Gostaria de saber, por favor, se os títulos nobiliárquicos (duque, marquês, etc.) devem ser escritos a maiúscula.

Obrigado.

Resposta:

Relativamente ao uso de minúscula ou maiúscula iniciais em títulos de qualquer ordem, o Acordo Ortográfico da Língua Portuguesa de 19901 não é totalmente esclarecedor, pelo que se recomenda consultar a norma precedente, no Acordo Ortográfico de 1945 (conclusões complementares do Acordo de 1931). Este indica que se deve utilizar minúscula inicial em detrimento da maiúscula2 «nos nomes de cargos, postos ou dignidades, e nas palavras designativas de quaisquer títulos (exemplos: el-rei, o marquês de..., o presidente da República)». Os títulos nobiliárquicos, visto que não exercem função de nome próprio, devem ser escritos em minúscula, embora haja a tendência para usar a maiúscula como forma de respeito ou de realce.

Passo a citar a Base XIX do Acordo Ortográfico de 1990, onde se indica quando se deve usar minúscula inicial:

a) Ordinariamente, em todos os vocábulos da língua nos usos correntes.

b) Nos nomes dos dias, meses, estações do ano: segunda-feira; outubro; primavera.
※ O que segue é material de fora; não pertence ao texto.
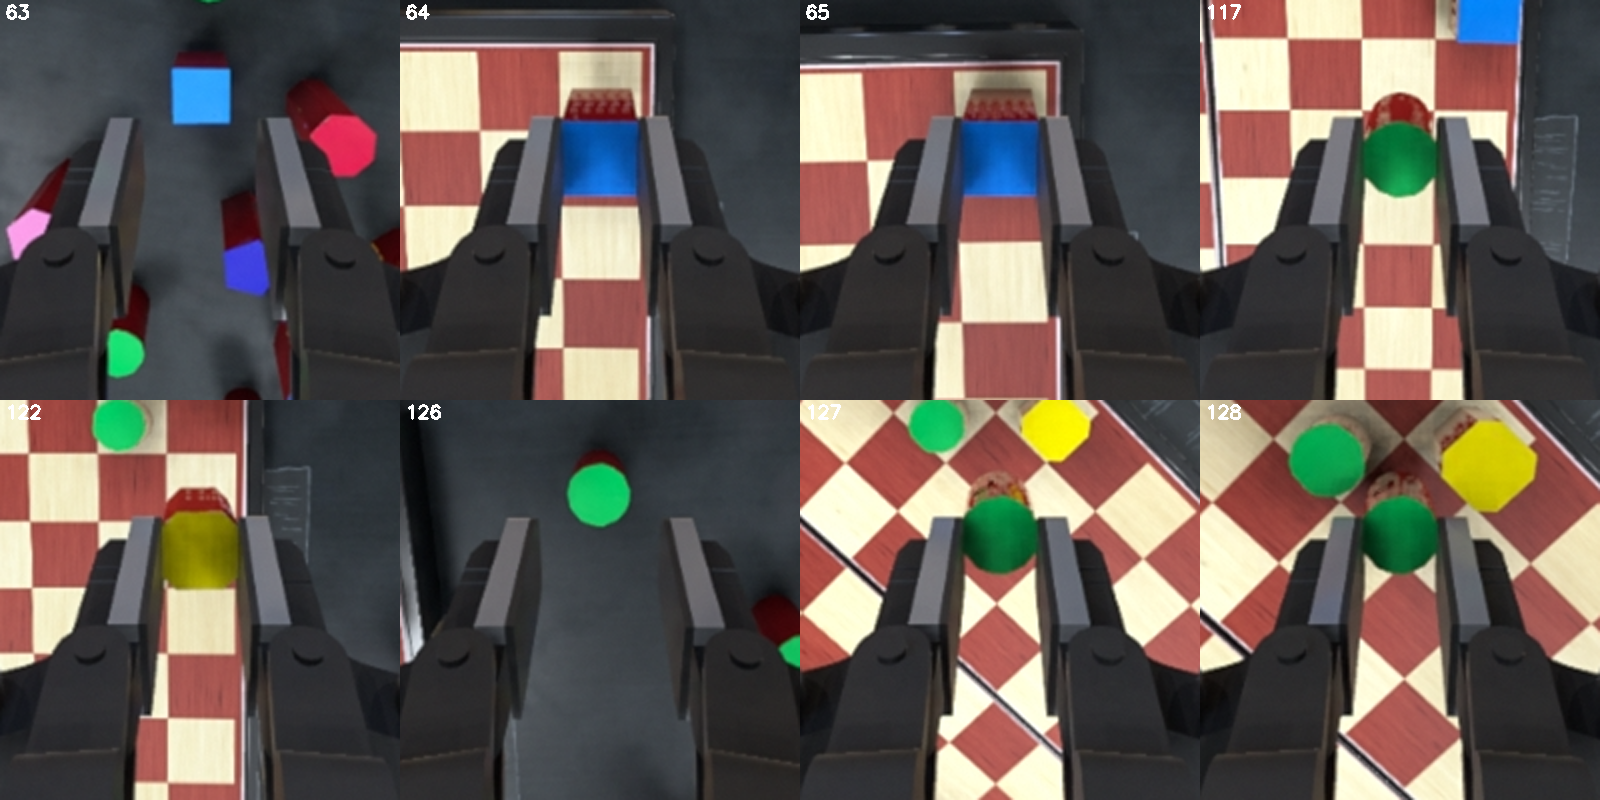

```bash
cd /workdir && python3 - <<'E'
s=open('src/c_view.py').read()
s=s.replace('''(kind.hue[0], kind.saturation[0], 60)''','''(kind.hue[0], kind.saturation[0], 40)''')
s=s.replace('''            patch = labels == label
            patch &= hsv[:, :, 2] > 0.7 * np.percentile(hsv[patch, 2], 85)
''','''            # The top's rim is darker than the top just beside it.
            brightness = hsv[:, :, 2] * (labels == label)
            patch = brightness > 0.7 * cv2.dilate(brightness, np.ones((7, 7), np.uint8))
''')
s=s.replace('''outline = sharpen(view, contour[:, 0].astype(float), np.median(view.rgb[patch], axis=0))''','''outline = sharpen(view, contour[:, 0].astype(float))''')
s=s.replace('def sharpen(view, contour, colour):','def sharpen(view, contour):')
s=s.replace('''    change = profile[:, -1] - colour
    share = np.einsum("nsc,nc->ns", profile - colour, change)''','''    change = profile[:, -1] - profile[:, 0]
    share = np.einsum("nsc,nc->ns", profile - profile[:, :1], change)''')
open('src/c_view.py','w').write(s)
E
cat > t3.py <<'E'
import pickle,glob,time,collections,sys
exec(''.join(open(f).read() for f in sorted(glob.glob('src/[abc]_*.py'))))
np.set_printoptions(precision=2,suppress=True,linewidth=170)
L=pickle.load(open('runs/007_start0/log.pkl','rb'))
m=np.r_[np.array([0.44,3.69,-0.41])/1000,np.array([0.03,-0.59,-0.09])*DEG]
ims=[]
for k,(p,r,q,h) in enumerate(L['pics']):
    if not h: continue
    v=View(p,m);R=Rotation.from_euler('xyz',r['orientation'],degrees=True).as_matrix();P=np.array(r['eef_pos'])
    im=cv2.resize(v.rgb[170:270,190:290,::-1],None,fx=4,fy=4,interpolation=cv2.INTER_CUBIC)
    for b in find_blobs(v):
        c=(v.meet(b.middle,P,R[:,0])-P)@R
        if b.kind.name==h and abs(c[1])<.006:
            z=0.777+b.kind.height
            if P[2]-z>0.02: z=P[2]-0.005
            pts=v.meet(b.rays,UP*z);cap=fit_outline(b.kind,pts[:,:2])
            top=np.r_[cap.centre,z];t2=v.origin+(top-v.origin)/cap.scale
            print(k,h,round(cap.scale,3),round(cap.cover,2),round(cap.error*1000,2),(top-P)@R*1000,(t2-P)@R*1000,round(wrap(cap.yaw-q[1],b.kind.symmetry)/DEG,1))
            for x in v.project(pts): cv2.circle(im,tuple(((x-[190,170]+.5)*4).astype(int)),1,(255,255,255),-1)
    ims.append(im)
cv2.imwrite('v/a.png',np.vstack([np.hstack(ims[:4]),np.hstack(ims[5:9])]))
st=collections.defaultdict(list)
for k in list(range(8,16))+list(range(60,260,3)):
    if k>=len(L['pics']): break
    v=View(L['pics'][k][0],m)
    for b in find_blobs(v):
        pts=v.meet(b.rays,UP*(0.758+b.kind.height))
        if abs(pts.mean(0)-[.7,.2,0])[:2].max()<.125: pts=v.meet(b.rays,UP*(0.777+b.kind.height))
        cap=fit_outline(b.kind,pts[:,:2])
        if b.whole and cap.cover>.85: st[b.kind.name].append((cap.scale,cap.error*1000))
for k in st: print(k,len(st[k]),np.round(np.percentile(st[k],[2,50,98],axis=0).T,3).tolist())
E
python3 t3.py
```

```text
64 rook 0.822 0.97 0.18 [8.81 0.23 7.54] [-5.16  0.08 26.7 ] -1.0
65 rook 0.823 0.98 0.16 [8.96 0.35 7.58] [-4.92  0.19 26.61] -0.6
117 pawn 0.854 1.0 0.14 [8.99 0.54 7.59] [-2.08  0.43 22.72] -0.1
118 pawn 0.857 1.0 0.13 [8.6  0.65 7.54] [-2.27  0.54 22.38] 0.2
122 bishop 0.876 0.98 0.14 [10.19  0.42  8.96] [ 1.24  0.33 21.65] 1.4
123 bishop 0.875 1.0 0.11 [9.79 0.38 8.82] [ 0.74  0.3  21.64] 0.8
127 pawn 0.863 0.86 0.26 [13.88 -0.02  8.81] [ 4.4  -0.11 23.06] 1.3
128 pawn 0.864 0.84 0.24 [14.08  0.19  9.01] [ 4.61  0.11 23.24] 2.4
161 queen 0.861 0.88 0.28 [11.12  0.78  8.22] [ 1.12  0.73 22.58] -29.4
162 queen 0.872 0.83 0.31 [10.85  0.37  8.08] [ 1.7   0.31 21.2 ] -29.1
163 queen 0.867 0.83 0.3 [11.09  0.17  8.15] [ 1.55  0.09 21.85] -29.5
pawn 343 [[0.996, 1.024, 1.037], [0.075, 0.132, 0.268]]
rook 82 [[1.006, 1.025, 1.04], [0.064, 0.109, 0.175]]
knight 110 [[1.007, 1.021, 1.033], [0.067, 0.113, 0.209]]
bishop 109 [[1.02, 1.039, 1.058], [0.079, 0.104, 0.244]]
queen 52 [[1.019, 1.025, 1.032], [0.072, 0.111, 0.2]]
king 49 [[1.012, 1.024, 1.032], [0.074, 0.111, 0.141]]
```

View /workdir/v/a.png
c) Nos bibliónimos/bibliônimos (após o primeiro elemento, que é com maiúscula, os demais vocábulos podem ser escritos com minúscula, salvo nos nomes próprios nele contidos, tudo em grifo): O Senhor do Paço de Ninães, O Senhor do paço de Ninães, Menino de Engenho, Menino de engenho, Árvore e Tambor ou Árvore e tambor.

Pergunta:

Na região onde vivo, ouve-se muito dizer «Estou deserta» quando se está muito entusiasmada para que algo aconteça, «mal se possa esperar». Embora eu também o diga, não me parece correto e não encontrei nada que confirme o uso de deserta nesse sentido.

Existe alguma razão para que a usemos assim?

Resposta:

O termo deserto (do latim desertus, -a, -um) é um adjetivo que significa geralmente «ermo, despovoado; pouco frequentado». Num registo informal (português de Portugal), «estar deserto» igualmente significa «impaciente» ou «desejoso» (cf. Dicionário Priberam da Língua Portuguesa), podendo deserto ser seguido das seguintes preposições: por («as crianças, desertas pelo recreio, não sossegavam...», dicionário da Academia das Ciências de Lisboa), de («estava deserto de que ele chegasse», idem – é possível omitir esta preposição antes de oração finita) e para («estava deserta para se ir embora», Dicionário Priberam). Em suma, o uso de deserto na aceção de «desejoso» é correto, desde que este adjetivo ocorra no registo linguístico adequado.